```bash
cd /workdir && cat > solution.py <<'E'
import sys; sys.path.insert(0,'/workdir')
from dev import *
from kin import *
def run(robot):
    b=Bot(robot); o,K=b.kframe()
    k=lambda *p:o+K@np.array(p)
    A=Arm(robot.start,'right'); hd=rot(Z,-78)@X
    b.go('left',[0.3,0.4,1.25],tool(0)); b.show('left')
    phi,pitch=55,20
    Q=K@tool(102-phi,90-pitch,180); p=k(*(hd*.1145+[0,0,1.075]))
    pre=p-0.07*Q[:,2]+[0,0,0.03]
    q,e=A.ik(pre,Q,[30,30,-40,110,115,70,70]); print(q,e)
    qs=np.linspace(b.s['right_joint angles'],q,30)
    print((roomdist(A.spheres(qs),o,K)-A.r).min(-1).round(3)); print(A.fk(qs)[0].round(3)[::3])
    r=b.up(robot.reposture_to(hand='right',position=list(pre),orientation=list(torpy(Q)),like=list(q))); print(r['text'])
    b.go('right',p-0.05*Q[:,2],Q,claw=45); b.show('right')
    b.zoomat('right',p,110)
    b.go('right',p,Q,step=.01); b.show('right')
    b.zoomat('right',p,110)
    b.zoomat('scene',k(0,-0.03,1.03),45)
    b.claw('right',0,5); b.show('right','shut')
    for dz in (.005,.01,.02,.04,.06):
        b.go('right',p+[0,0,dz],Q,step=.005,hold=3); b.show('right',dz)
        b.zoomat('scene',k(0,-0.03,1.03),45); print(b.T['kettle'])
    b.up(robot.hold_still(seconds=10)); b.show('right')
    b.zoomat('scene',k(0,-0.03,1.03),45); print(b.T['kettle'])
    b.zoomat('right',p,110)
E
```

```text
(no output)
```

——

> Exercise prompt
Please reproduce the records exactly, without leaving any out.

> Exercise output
```bash
cd /workdir && cat > solution.py <<'E'
import sys; sys.path.insert(0,'/workdir')
from dev import *
from kin import *
def run(robot):
    b=Bot(robot); o,K=b.kframe()
    k=lambda *p:o+K@np.array(p)
    A=Arm(robot.start,'right'); hd=rot(Z,-78)@X
    b.go('left',[0.3,0.4,1.25],tool(0)); b.show('left')
    phi,pitch=55,20
    Q=K@tool(102-phi,90-pitch,180); p=k(*(hd*.1145+[0,0,1.075]))
    pre=p-0.07*Q[:,2]+[0,0,0.03]
    q,e=A.ik(pre,Q,[30,30,-40,110,115,70,70]); print(q,e)
    qs=np.linspace(b.s['right_joint angles'],q,30)
    print((roomdist(A.spheres(qs),o,K)-A.r).min(-1).round(3)); print(A.fk(qs)[0].round(3)[::3])
    r=b.up(robot.reposture_to(hand='right',position=list(pre),orientation=list(torpy(Q)),like=list(q))); print(r['text'])
    b.go('right',p-0.05*Q[:,2],Q,claw=45); b.show('right')
    b.zoomat('right',p,110)
    b.go('right',p,Q,step=.01); b.show('right')
    b.zoomat('right',p,110)
    b.zoomat('scene',k(0,-0.03,1.03),45)
    b.claw('right',0,5); b.show('right','shut')
    for dz in (.005,.01,.02,.04,.06):
        b.go('right',p+[0,0,dz],Q,step=.005,hold=3); b.show('right',dz)
        b.zoomat('scene',k(0,-0.03,1.03),45); print(b.T['kettle'])
    b.up(robot.hold_still(seconds=10)); b.show('right')
    b.zoomat('scene',k(0,-0.03,1.03),45); print(b.T['kettle'])
    b.zoomat('right',p,110)
E
```

```text
(no output)
```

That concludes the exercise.